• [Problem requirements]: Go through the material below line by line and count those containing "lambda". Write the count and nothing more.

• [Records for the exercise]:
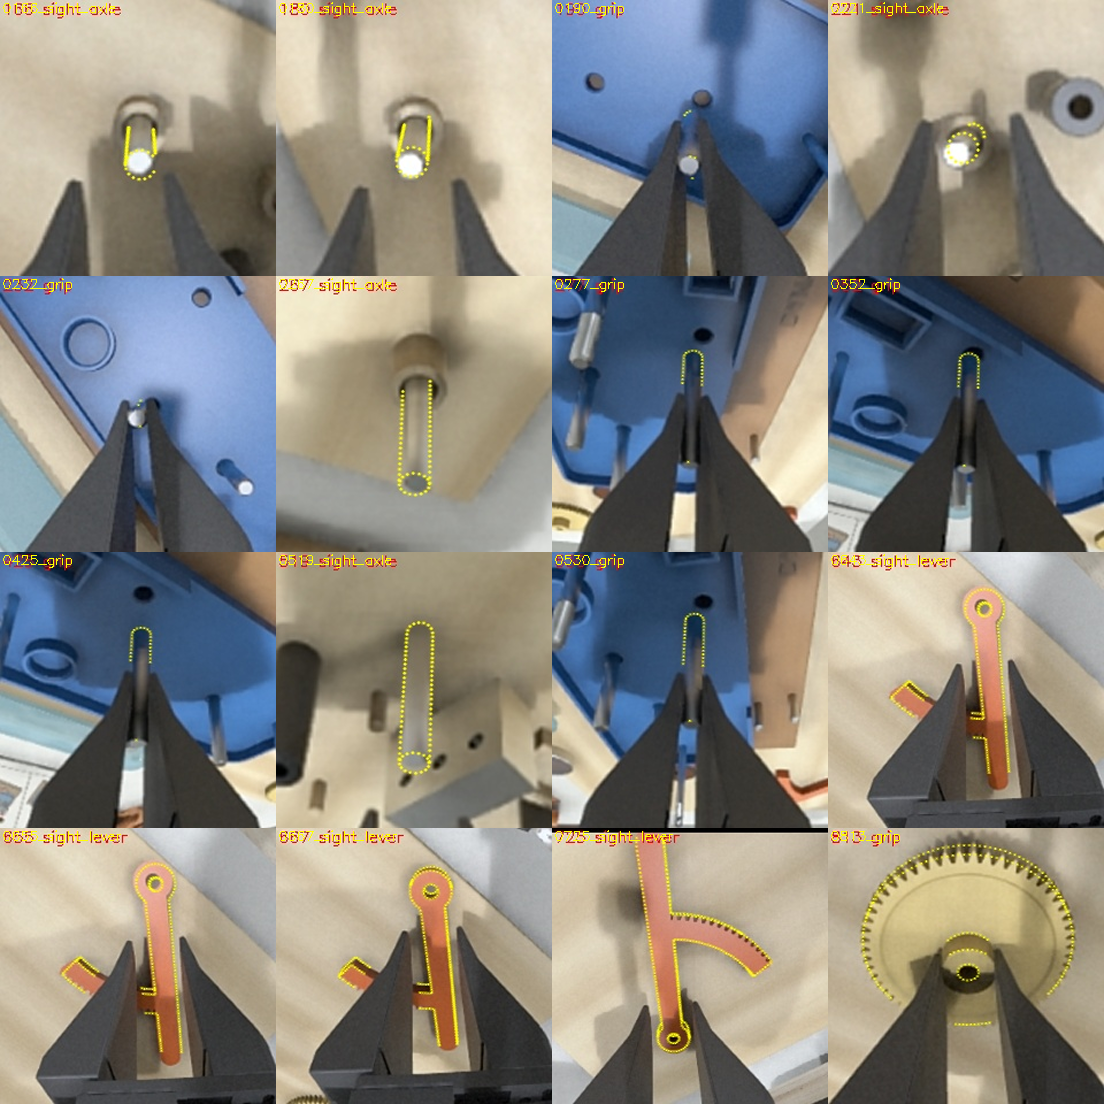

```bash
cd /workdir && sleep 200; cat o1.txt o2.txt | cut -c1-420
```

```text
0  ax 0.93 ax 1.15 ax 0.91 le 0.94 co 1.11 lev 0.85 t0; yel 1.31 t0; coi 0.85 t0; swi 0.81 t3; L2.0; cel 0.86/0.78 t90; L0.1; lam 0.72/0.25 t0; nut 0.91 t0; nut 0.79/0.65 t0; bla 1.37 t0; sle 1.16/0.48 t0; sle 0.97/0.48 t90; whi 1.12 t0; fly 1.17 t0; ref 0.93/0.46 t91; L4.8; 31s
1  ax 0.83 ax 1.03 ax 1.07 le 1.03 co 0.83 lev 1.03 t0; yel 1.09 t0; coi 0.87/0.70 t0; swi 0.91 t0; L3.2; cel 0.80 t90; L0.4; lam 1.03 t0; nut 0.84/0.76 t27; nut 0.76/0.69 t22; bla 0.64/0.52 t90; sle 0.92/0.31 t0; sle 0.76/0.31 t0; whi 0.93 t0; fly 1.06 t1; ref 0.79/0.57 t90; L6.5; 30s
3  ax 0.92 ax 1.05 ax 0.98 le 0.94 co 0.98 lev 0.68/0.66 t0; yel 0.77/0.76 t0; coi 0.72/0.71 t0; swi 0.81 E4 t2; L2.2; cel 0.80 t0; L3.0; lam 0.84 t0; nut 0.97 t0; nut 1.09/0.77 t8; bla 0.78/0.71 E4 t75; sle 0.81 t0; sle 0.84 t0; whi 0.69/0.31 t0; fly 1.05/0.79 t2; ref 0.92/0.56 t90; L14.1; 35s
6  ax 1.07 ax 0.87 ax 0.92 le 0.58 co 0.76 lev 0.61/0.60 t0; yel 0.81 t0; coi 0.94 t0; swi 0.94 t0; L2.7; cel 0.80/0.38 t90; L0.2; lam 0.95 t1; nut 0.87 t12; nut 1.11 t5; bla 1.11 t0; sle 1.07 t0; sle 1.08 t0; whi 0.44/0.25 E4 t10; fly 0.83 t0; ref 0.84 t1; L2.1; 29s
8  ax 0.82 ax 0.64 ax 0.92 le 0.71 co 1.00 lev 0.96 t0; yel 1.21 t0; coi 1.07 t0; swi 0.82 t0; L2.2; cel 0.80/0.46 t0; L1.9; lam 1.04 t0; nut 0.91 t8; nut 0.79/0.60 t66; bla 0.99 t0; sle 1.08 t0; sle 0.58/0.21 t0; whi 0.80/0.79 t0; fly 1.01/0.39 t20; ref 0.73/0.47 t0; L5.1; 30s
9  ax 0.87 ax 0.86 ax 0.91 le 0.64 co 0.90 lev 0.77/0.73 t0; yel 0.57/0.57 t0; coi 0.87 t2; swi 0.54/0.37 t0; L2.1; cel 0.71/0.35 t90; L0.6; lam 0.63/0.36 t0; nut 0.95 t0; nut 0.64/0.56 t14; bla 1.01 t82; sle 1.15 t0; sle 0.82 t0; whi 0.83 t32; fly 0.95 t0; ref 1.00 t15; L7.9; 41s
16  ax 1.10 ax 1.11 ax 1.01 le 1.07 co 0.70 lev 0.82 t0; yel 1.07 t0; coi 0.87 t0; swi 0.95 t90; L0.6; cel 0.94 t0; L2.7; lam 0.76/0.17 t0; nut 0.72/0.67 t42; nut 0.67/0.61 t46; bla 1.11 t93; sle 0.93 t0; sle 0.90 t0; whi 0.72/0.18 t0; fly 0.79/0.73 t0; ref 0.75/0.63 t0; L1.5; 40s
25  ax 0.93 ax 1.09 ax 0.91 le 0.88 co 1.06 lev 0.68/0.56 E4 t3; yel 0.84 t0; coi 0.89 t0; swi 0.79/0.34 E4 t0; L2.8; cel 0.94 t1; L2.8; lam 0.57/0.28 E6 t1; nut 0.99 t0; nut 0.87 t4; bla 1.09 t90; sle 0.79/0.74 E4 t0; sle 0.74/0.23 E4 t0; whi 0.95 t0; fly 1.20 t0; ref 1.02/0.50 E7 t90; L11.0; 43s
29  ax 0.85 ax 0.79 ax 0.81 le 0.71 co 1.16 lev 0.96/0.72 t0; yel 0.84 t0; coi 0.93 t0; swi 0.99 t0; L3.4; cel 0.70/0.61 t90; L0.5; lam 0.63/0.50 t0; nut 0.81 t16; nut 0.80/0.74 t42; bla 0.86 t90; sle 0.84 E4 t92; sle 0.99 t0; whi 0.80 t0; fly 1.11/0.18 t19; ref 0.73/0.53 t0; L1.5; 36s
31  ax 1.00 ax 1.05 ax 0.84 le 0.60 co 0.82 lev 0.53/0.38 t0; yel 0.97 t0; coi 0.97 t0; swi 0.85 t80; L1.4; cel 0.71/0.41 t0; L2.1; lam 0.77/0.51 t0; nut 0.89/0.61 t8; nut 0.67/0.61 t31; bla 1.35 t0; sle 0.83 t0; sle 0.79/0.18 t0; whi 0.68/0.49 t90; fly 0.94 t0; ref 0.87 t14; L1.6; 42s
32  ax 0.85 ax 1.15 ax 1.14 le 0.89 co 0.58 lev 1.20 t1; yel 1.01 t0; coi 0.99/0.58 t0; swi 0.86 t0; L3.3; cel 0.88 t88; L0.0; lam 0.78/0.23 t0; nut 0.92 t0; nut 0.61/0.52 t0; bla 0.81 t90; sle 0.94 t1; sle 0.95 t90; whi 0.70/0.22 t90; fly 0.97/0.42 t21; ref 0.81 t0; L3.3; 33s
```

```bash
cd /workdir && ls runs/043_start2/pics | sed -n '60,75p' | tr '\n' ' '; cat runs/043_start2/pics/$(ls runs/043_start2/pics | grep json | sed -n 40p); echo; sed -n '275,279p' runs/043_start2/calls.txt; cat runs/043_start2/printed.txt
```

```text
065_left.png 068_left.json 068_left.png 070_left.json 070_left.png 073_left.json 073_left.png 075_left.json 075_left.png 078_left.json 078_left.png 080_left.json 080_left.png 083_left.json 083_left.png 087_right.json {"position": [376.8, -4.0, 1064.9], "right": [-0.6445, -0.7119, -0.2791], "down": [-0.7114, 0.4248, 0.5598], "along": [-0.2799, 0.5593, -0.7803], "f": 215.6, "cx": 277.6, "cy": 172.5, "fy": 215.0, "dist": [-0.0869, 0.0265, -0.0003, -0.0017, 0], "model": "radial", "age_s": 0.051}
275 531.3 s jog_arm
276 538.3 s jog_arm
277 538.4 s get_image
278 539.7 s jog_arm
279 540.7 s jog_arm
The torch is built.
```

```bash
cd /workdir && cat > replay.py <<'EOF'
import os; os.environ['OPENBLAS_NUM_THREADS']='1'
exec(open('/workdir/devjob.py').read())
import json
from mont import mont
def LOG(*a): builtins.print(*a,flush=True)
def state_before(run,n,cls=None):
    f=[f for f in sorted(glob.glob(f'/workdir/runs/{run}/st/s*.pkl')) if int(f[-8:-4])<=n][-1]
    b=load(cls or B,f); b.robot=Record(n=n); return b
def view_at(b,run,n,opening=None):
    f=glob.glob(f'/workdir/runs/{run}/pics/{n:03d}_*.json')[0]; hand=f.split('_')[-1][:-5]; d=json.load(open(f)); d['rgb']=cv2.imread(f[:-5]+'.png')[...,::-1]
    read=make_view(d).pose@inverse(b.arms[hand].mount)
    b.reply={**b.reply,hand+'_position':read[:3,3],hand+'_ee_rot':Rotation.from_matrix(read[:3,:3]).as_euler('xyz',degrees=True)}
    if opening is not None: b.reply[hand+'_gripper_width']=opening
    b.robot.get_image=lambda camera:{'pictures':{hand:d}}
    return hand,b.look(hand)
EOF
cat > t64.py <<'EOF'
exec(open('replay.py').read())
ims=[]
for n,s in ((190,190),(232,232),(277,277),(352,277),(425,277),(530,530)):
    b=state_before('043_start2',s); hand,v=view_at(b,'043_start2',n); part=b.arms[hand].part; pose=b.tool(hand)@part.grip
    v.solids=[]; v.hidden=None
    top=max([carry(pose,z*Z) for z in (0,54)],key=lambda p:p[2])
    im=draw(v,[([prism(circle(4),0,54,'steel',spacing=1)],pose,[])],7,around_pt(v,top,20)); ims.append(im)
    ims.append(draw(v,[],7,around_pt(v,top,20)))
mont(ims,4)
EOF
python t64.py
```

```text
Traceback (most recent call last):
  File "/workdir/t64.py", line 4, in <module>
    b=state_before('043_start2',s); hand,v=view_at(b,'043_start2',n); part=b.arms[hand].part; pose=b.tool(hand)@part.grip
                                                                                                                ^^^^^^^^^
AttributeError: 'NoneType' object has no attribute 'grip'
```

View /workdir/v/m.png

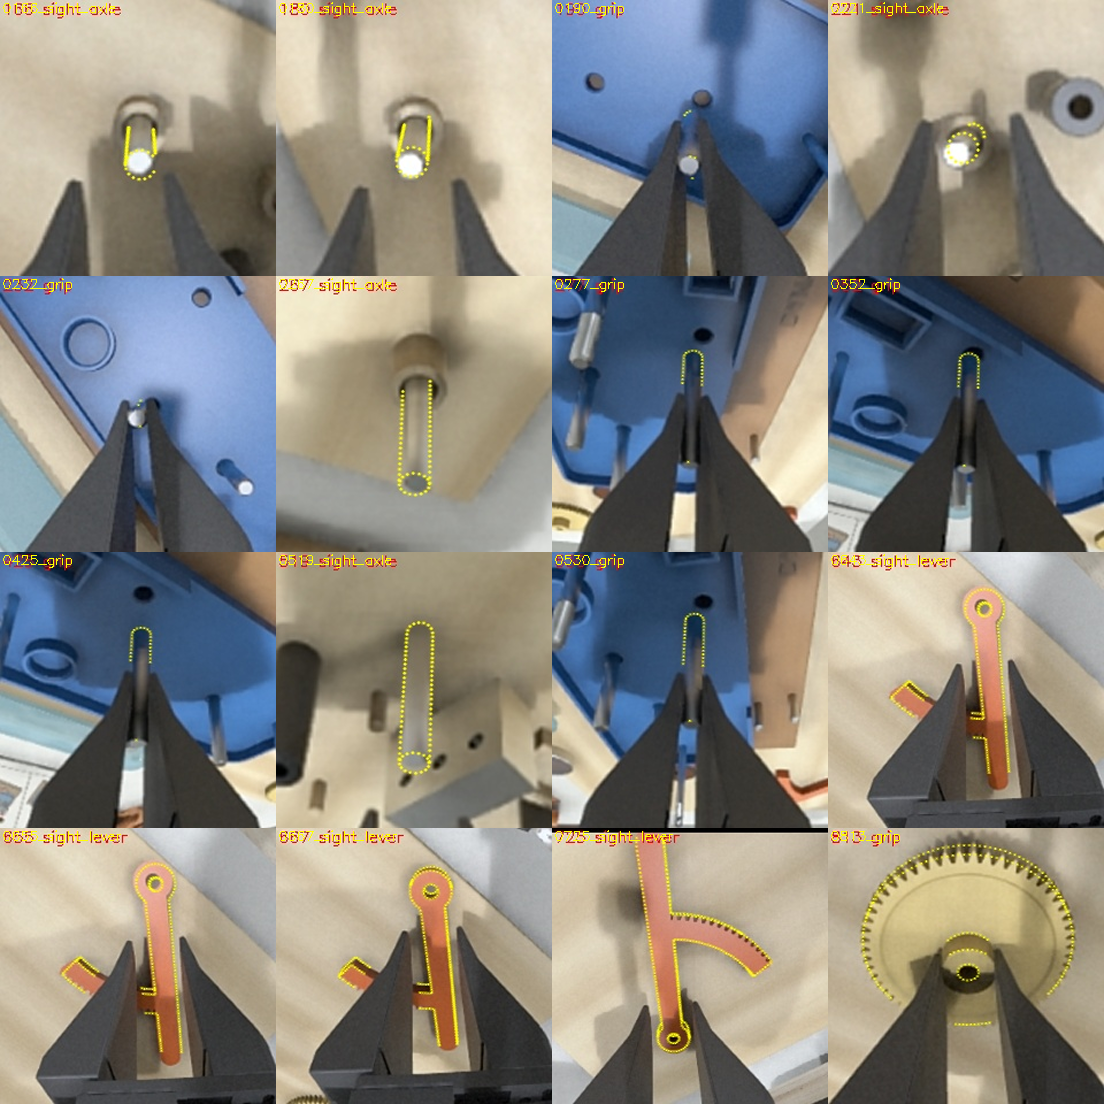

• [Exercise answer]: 2